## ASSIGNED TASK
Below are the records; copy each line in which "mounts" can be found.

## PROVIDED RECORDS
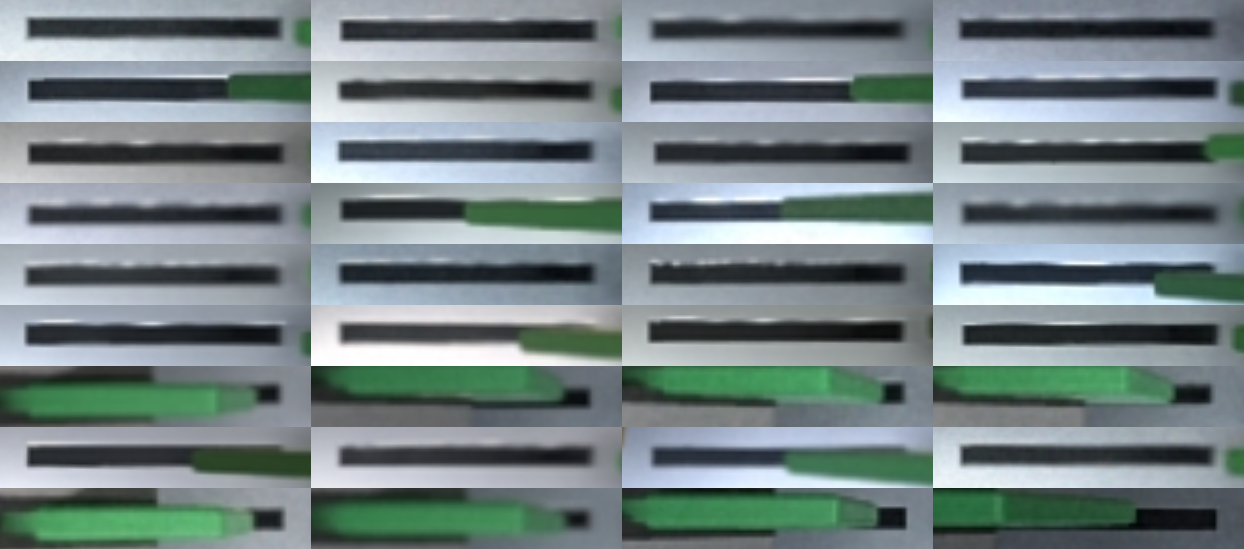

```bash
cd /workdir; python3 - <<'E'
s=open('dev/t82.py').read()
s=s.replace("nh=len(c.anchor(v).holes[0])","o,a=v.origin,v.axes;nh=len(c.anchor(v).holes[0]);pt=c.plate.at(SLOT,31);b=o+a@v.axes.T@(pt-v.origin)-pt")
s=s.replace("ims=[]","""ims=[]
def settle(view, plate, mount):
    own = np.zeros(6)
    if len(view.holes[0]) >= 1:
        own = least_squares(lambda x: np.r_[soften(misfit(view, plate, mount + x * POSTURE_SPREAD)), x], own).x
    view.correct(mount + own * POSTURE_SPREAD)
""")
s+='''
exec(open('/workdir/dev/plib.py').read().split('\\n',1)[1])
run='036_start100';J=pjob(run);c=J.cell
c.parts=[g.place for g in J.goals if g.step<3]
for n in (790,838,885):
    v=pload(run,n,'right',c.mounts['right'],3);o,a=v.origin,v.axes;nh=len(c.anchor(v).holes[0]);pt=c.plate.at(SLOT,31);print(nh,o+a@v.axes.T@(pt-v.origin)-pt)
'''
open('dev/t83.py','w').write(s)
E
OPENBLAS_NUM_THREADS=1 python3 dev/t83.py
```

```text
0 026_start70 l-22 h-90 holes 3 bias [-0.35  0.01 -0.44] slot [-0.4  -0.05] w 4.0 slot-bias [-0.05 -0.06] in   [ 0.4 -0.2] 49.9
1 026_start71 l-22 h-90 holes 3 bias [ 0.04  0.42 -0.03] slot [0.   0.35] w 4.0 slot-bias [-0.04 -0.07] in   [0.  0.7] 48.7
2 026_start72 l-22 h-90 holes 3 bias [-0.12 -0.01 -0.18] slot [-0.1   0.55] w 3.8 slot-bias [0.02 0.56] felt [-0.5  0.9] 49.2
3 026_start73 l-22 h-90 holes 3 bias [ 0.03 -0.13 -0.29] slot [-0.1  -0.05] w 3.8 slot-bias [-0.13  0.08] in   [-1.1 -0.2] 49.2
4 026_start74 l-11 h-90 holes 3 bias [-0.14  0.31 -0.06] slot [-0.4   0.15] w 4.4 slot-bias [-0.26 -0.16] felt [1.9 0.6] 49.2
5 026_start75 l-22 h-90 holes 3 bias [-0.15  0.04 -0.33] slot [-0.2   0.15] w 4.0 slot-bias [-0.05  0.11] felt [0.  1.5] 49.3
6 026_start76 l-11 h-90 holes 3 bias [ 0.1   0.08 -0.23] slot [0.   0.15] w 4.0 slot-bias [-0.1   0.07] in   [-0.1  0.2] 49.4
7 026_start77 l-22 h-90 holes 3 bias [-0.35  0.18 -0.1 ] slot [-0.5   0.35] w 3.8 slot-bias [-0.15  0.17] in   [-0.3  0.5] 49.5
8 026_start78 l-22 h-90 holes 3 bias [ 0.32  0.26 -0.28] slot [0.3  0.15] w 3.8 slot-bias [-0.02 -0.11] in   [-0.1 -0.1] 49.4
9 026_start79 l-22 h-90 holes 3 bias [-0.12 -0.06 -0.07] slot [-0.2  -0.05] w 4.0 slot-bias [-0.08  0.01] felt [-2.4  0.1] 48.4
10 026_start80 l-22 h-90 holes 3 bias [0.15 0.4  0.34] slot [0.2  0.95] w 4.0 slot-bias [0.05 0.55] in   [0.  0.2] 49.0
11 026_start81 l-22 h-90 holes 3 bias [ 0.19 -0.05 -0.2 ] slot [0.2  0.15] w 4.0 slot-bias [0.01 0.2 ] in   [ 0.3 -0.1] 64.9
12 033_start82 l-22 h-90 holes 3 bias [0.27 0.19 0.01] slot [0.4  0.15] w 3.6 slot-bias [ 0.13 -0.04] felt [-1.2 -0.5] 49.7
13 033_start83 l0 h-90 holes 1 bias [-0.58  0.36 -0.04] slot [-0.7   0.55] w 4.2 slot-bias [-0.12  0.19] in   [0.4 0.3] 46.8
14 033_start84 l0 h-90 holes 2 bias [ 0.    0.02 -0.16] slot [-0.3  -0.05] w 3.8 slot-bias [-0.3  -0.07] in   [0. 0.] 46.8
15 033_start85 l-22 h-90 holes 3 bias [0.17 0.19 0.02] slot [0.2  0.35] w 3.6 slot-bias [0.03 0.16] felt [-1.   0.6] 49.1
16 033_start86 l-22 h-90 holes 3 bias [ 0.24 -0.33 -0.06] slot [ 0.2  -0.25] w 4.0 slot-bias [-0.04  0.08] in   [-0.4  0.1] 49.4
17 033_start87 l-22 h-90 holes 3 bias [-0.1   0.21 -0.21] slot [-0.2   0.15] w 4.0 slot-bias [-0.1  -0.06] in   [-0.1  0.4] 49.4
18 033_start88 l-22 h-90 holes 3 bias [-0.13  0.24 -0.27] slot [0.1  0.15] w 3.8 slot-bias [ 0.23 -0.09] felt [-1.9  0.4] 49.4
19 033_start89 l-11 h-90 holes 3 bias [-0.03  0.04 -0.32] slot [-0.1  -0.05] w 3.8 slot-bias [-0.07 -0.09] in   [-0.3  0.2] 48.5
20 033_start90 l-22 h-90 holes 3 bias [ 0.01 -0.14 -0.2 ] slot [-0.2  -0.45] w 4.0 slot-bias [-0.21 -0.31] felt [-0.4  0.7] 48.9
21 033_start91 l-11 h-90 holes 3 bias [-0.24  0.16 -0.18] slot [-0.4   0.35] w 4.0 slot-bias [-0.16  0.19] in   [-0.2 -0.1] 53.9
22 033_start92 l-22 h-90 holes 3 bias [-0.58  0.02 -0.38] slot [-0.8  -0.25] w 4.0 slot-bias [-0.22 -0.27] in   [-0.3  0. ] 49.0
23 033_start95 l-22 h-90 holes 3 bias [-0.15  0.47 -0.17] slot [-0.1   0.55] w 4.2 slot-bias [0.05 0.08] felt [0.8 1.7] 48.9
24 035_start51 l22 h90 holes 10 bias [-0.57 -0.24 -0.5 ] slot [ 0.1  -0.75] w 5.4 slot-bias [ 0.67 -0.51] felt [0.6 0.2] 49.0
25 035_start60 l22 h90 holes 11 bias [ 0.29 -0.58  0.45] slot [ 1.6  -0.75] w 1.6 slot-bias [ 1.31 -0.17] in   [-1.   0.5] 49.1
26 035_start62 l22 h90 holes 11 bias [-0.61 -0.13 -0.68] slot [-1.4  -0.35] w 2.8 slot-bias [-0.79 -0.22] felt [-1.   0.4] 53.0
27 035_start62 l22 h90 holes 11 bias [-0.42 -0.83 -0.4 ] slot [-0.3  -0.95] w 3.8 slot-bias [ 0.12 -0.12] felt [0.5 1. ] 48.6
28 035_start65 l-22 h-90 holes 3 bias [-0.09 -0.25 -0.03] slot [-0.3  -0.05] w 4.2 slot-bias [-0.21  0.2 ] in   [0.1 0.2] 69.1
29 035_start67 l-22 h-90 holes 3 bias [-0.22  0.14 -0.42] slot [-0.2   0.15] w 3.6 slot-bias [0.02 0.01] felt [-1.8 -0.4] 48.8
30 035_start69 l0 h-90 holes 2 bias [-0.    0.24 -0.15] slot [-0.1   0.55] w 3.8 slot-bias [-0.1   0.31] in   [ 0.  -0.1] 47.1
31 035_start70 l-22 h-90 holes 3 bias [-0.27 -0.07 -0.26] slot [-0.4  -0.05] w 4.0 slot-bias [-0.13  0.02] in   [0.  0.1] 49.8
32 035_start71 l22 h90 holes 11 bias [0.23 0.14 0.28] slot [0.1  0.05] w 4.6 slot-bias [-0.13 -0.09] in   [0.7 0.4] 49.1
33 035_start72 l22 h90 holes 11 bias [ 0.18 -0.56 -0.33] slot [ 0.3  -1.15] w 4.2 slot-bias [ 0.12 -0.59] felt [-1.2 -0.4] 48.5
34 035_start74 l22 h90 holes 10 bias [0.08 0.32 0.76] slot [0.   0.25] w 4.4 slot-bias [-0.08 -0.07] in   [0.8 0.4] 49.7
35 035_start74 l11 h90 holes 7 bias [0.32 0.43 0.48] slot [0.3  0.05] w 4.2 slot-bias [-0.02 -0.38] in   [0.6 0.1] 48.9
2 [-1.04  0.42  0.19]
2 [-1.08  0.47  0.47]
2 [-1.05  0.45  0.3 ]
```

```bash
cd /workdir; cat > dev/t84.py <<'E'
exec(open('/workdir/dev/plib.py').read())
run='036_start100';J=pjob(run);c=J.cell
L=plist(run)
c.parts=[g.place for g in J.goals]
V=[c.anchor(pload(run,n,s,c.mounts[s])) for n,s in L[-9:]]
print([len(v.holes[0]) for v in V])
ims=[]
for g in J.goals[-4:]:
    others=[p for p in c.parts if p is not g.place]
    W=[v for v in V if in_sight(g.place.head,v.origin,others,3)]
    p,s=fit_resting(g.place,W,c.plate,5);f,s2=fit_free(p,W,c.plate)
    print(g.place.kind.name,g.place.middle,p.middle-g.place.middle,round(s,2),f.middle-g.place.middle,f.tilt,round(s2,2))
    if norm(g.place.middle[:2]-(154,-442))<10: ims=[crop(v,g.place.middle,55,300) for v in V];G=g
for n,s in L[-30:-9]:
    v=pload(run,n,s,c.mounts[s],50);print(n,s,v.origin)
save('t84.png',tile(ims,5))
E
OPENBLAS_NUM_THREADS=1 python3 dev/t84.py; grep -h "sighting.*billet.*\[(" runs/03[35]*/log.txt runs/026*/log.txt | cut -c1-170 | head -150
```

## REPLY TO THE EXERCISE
    v=pload(run,n,'right',c.mounts['right'],3);o,a=v.origin,v.axes;nh=len(c.anchor(v).holes[0]);pt=c.plate.at(SLOT,31);print(nh,o+a@v.axes.T@(pt-v.origin)-pt)
V=[c.anchor(pload(run,n,s,c.mounts[s])) for n,s in L[-9:]]
    v=pload(run,n,s,c.mounts[s],50);print(n,s,v.origin)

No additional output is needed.